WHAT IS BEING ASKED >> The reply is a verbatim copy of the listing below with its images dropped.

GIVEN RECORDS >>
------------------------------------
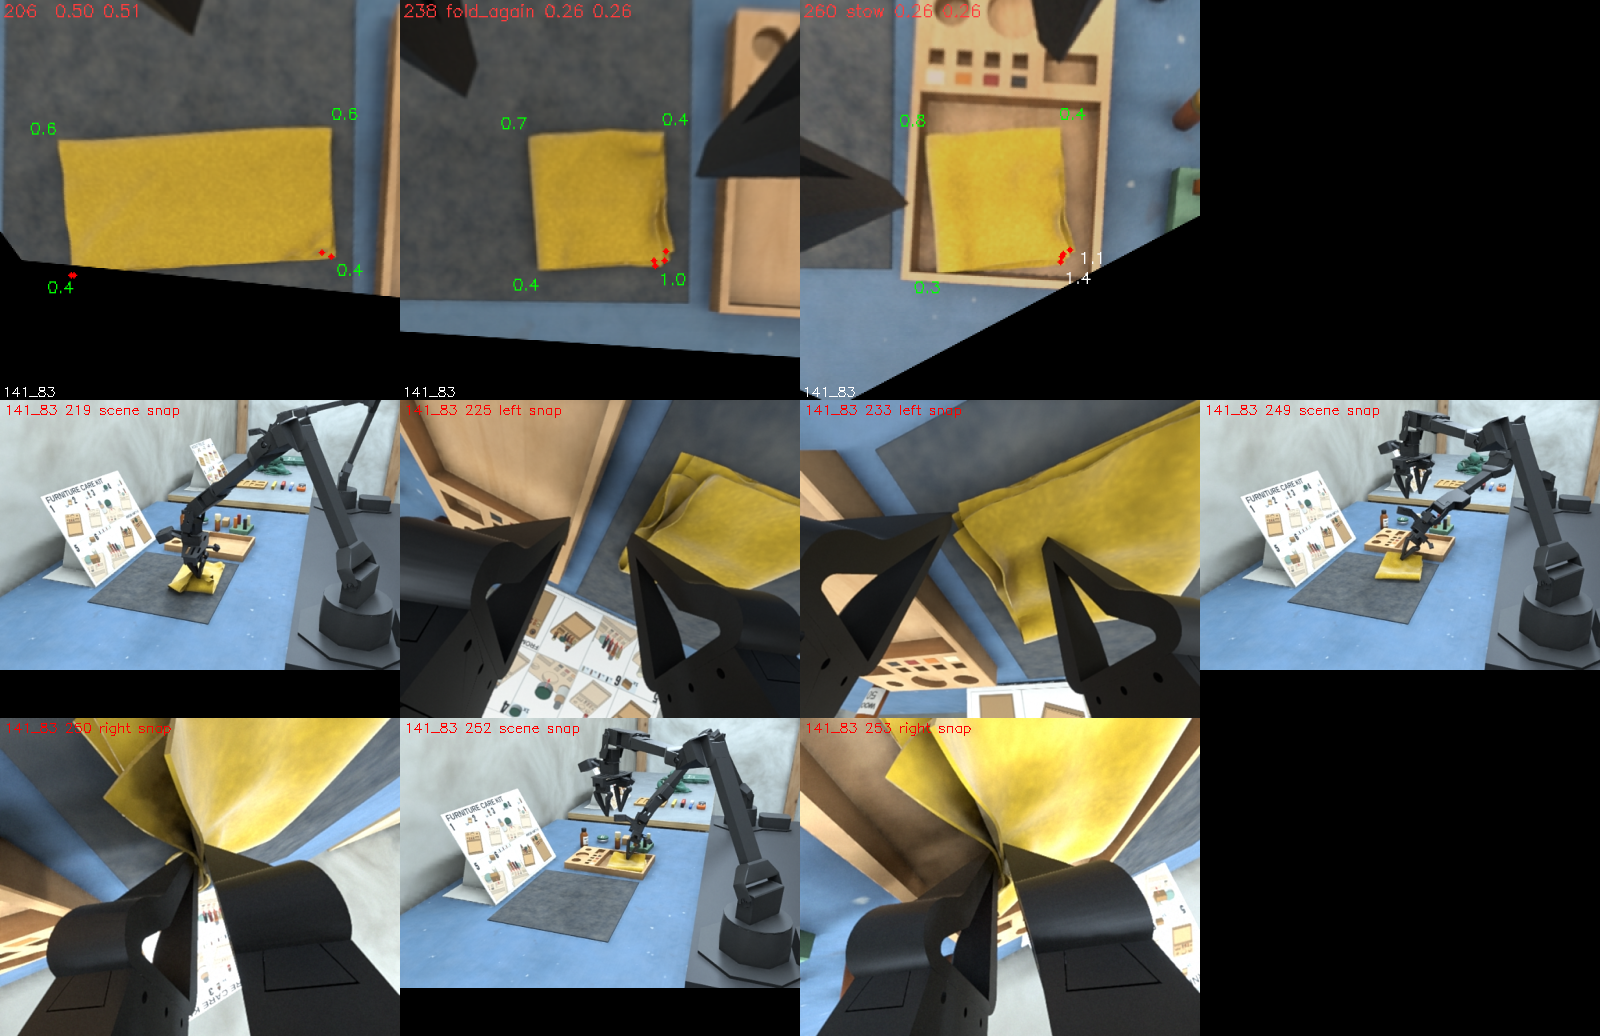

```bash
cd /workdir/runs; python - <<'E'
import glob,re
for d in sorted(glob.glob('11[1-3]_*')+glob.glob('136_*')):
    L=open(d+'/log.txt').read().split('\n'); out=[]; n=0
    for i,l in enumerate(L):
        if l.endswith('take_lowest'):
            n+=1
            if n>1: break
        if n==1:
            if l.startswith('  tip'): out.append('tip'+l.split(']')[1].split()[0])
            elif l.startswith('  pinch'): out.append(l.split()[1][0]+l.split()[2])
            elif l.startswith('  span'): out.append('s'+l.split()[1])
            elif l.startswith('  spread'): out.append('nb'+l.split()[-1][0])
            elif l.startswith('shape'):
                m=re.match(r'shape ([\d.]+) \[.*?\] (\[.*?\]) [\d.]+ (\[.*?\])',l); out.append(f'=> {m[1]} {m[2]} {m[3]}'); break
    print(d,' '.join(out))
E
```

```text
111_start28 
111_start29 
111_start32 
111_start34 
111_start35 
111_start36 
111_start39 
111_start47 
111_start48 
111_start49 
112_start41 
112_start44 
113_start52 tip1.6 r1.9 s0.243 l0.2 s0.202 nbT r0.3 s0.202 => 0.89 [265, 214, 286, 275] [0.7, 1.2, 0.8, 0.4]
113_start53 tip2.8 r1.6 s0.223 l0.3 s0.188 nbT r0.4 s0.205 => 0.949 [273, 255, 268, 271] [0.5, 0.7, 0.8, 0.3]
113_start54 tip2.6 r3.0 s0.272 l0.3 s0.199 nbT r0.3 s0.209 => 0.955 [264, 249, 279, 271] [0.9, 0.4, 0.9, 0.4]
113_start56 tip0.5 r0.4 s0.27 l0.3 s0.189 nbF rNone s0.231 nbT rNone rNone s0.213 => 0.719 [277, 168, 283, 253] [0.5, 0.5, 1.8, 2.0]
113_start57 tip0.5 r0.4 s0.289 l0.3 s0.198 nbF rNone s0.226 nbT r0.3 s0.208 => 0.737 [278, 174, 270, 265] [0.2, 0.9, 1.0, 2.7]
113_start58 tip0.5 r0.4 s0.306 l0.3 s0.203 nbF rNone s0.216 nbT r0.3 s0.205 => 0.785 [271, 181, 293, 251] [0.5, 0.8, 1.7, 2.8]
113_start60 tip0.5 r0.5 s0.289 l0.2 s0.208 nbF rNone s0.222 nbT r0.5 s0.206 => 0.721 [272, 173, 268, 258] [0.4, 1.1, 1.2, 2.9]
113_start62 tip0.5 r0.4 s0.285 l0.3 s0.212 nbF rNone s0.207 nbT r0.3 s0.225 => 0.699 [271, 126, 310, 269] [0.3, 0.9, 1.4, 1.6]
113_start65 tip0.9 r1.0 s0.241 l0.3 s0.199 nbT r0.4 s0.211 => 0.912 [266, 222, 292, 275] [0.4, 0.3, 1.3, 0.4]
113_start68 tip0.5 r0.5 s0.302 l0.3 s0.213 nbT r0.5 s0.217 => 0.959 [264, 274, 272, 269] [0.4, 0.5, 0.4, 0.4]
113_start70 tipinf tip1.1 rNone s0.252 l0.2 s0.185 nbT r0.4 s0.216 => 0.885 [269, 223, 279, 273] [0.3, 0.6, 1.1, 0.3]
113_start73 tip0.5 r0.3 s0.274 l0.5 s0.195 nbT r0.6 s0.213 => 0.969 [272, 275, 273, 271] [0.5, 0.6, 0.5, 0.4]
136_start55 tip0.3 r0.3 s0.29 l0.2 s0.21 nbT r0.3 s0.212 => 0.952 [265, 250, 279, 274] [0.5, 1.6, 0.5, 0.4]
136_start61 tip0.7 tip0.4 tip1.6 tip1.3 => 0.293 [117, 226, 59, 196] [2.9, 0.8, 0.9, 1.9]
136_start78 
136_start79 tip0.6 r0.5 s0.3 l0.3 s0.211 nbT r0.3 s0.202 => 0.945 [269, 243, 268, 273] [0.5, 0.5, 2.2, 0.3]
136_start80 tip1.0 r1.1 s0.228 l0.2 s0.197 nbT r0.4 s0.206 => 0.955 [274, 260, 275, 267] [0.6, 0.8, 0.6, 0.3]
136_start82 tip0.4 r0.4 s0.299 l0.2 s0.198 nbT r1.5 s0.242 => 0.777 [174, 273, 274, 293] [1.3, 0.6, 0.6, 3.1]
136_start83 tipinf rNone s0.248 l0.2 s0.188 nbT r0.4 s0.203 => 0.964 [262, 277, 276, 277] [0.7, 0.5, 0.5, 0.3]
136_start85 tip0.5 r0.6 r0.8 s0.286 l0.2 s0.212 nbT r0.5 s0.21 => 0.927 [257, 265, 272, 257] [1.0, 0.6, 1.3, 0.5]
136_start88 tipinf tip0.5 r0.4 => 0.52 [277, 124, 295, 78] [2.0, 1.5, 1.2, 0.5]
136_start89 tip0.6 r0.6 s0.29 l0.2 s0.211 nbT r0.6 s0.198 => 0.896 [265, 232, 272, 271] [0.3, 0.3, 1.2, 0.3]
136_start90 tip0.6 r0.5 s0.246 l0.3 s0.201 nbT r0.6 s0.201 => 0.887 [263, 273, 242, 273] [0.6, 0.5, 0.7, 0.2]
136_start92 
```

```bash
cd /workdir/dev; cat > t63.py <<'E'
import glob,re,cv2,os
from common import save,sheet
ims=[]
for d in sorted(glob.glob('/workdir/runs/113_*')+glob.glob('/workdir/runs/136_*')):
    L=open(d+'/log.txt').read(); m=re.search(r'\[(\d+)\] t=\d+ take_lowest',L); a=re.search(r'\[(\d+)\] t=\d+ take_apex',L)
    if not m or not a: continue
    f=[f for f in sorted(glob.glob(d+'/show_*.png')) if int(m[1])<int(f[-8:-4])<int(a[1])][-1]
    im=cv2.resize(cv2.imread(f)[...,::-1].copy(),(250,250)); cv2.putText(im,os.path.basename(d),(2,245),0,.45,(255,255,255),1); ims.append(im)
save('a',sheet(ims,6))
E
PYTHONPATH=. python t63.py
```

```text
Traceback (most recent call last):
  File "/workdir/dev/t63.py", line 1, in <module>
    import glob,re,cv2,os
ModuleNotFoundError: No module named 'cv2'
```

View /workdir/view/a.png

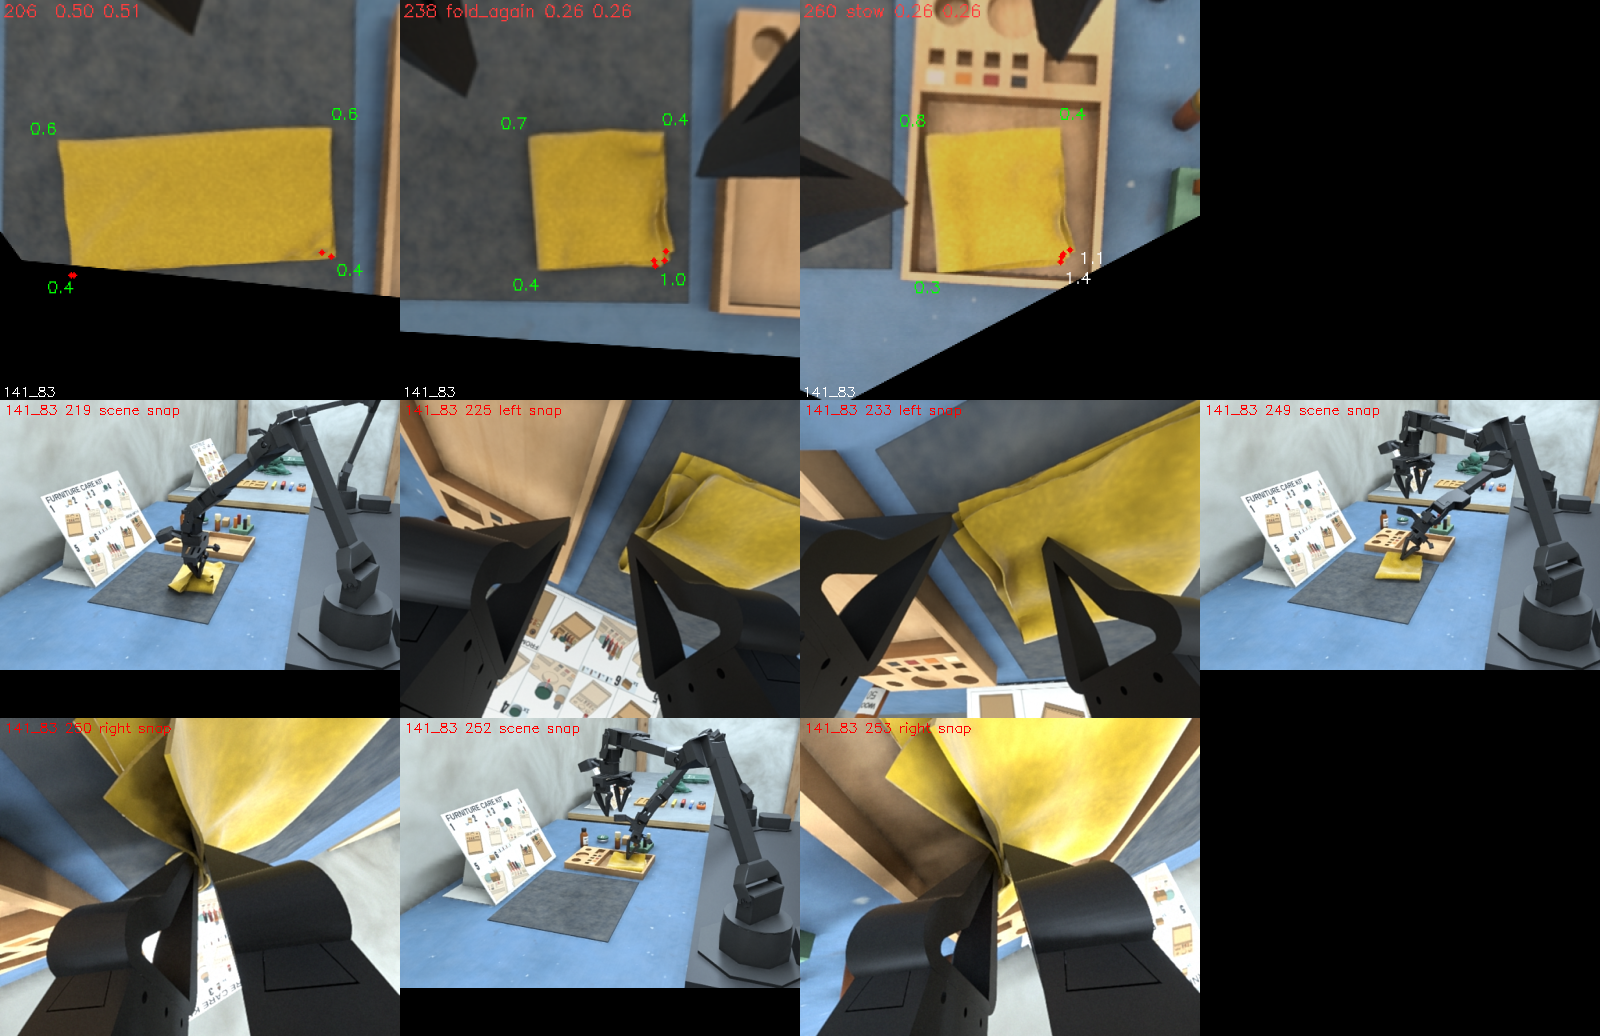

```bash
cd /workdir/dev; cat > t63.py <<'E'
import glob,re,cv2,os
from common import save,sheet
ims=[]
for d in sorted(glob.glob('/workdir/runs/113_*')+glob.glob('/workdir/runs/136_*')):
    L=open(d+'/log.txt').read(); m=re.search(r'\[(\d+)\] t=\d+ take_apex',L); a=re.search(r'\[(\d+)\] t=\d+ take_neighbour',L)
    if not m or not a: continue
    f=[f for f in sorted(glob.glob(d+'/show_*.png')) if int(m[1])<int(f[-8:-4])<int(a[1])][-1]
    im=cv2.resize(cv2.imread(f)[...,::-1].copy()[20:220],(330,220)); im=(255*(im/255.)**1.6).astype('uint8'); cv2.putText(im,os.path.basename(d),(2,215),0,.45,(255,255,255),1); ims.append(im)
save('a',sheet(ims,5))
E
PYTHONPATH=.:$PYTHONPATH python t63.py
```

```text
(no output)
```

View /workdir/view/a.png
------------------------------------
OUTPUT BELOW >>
```bash
cd /workdir/runs; python - <<'E'
import glob,re
for d in sorted(glob.glob('11[1-3]_*')+glob.glob('136_*')):
    L=open(d+'/log.txt').read().split('\n'); out=[]; n=0
    for i,l in enumerate(L):
        if l.endswith('take_lowest'):
            n+=1
            if n>1: break
        if n==1:
            if l.startswith('  tip'): out.append('tip'+l.split(']')[1].split()[0])
            elif l.startswith('  pinch'): out.append(l.split()[1][0]+l.split()[2])
            elif l.startswith('  span'): out.append('s'+l.split()[1])
            elif l.startswith('  spread'): out.append('nb'+l.split()[-1][0])
            elif l.startswith('shape'):
                m=re.match(r'shape ([\d.]+) \[.*?\] (\[.*?\]) [\d.]+ (\[.*?\])',l); out.append(f'=> {m[1]} {m[2]} {m[3]}'); break
    print(d,' '.join(out))
E
```

```text
111_start28 
111_start29 
111_start32 
111_start34 
111_start35 
111_start36 
111_start39 
111_start47 
111_start48 
111_start49 
112_start41 
112_start44 
113_start52 tip1.6 r1.9 s0.243 l0.2 s0.202 nbT r0.3 s0.202 => 0.89 [265, 214, 286, 275] [0.7, 1.2, 0.8, 0.4]
113_start53 tip2.8 r1.6 s0.223 l0.3 s0.188 nbT r0.4 s0.205 => 0.949 [273, 255, 268, 271] [0.5, 0.7, 0.8, 0.3]
113_start54 tip2.6 r3.0 s0.272 l0.3 s0.199 nbT r0.3 s0.209 => 0.955 [264, 249, 279, 271] [0.9, 0.4, 0.9, 0.4]
113_start56 tip0.5 r0.4 s0.27 l0.3 s0.189 nbF rNone s0.231 nbT rNone rNone s0.213 => 0.719 [277, 168, 283, 253] [0.5, 0.5, 1.8, 2.0]
113_start57 tip0.5 r0.4 s0.289 l0.3 s0.198 nbF rNone s0.226 nbT r0.3 s0.208 => 0.737 [278, 174, 270, 265] [0.2, 0.9, 1.0, 2.7]
113_start58 tip0.5 r0.4 s0.306 l0.3 s0.203 nbF rNone s0.216 nbT r0.3 s0.205 => 0.785 [271, 181, 293, 251] [0.5, 0.8, 1.7, 2.8]
113_start60 tip0.5 r0.5 s0.289 l0.2 s0.208 nbF rNone s0.222 nbT r0.5 s0.206 => 0.721 [272, 173, 268, 258] [0.4, 1.1, 1.2, 2.9]
113_start62 tip0.5 r0.4 s0.285 l0.3 s0.212 nbF rNone s0.207 nbT r0.3 s0.225 => 0.699 [271, 126, 310, 269] [0.3, 0.9, 1.4, 1.6]
113_start65 tip0.9 r1.0 s0.241 l0.3 s0.199 nbT r0.4 s0.211 => 0.912 [266, 222, 292, 275] [0.4, 0.3, 1.3, 0.4]
113_start68 tip0.5 r0.5 s0.302 l0.3 s0.213 nbT r0.5 s0.217 => 0.959 [264, 274, 272, 269] [0.4, 0.5, 0.4, 0.4]
113_start70 tipinf tip1.1 rNone s0.252 l0.2 s0.185 nbT r0.4 s0.216 => 0.885 [269, 223, 279, 273] [0.3, 0.6, 1.1, 0.3]
113_start73 tip0.5 r0.3 s0.274 l0.5 s0.195 nbT r0.6 s0.213 => 0.969 [272, 275, 273, 271] [0.5, 0.6, 0.5, 0.4]
136_start55 tip0.3 r0.3 s0.29 l0.2 s0.21 nbT r0.3 s0.212 => 0.952 [265, 250, 279, 274] [0.5, 1.6, 0.5, 0.4]
136_start61 tip0.7 tip0.4 tip1.6 tip1.3 => 0.293 [117, 226, 59, 196] [2.9, 0.8, 0.9, 1.9]
136_start78 
136_start79 tip0.6 r0.5 s0.3 l0.3 s0.211 nbT r0.3 s0.202 => 0.945 [269, 243, 268, 273] [0.5, 0.5, 2.2, 0.3]
136_start80 tip1.0 r1.1 s0.228 l0.2 s0.197 nbT r0.4 s0.206 => 0.955 [274, 260, 275, 267] [0.6, 0.8, 0.6, 0.3]
136_start82 tip0.4 r0.4 s0.299 l0.2 s0.198 nbT r1.5 s0.242 => 0.777 [174, 273, 274, 293] [1.3, 0.6, 0.6, 3.1]
136_start83 tipinf rNone s0.248 l0.2 s0.188 nbT r0.4 s0.203 => 0.964 [262, 277, 276, 277] [0.7, 0.5, 0.5, 0.3]
136_start85 tip0.5 r0.6 r0.8 s0.286 l0.2 s0.212 nbT r0.5 s0.21 => 0.927 [257, 265, 272, 257] [1.0, 0.6, 1.3, 0.5]
136_start88 tipinf tip0.5 r0.4 => 0.52 [277, 124, 295, 78] [2.0, 1.5, 1.2, 0.5]
136_start89 tip0.6 r0.6 s0.29 l0.2 s0.211 nbT r0.6 s0.198 => 0.896 [265, 232, 272, 271] [0.3, 0.3, 1.2, 0.3]
136_start90 tip0.6 r0.5 s0.246 l0.3 s0.201 nbT r0.6 s0.201 => 0.887 [263, 273, 242, 273] [0.6, 0.5, 0.7, 0.2]
136_start92 
```

```bash
cd /workdir/dev; cat > t63.py <<'E'
import glob,re,cv2,os
from common import save,sheet
ims=[]
for d in sorted(glob.glob('/workdir/runs/113_*')+glob.glob('/workdir/runs/136_*')):
    L=open(d+'/log.txt').read(); m=re.search(r'\[(\d+)\] t=\d+ take_lowest',L); a=re.search(r'\[(\d+)\] t=\d+ take_apex',L)
    if not m or not a: continue
    f=[f for f in sorted(glob.glob(d+'/show_*.png')) if int(m[1])<int(f[-8:-4])<int(a[1])][-1]
    im=cv2.resize(cv2.imread(f)[...,::-1].copy(),(250,250)); cv2.putText(im,os.path.basename(d),(2,245),0,.45,(255,255,255),1); ims.append(im)
save('a',sheet(ims,6))
E
PYTHONPATH=. python t63.py
```

```text
Traceback (most recent call last):
  File "/workdir/dev/t63.py", line 1, in <module>
    import glob,re,cv2,os
ModuleNotFoundError: No module named 'cv2'
```

View /workdir/view/a.png


```bash
cd /workdir/dev; cat > t63.py <<'E'
import glob,re,cv2,os
from common import save,sheet
ims=[]
for d in sorted(glob.glob('/workdir/runs/113_*')+glob.glob('/workdir/runs/136_*')):
    L=open(d+'/log.txt').read(); m=re.search(r'\[(\d+)\] t=\d+ take_apex',L); a=re.search(r'\[(\d+)\] t=\d+ take_neighbour',L)
    if not m or not a: continue
    f=[f for f in sorted(glob.glob(d+'/show_*.png')) if int(m[1])<int(f[-8:-4])<int(a[1])][-1]
    im=cv2.resize(cv2.imread(f)[...,::-1].copy()[20:220],(330,220)); im=(255*(im/255.)**1.6).astype('uint8'); cv2.putText(im,os.path.basename(d),(2,215),0,.45,(255,255,255),1); ims.append(im)
save('a',sheet(ims,5))
E
PYTHONPATH=.:$PYTHONPATH python t63.py
```

```text
(no output)
```

View /workdir/view/a.png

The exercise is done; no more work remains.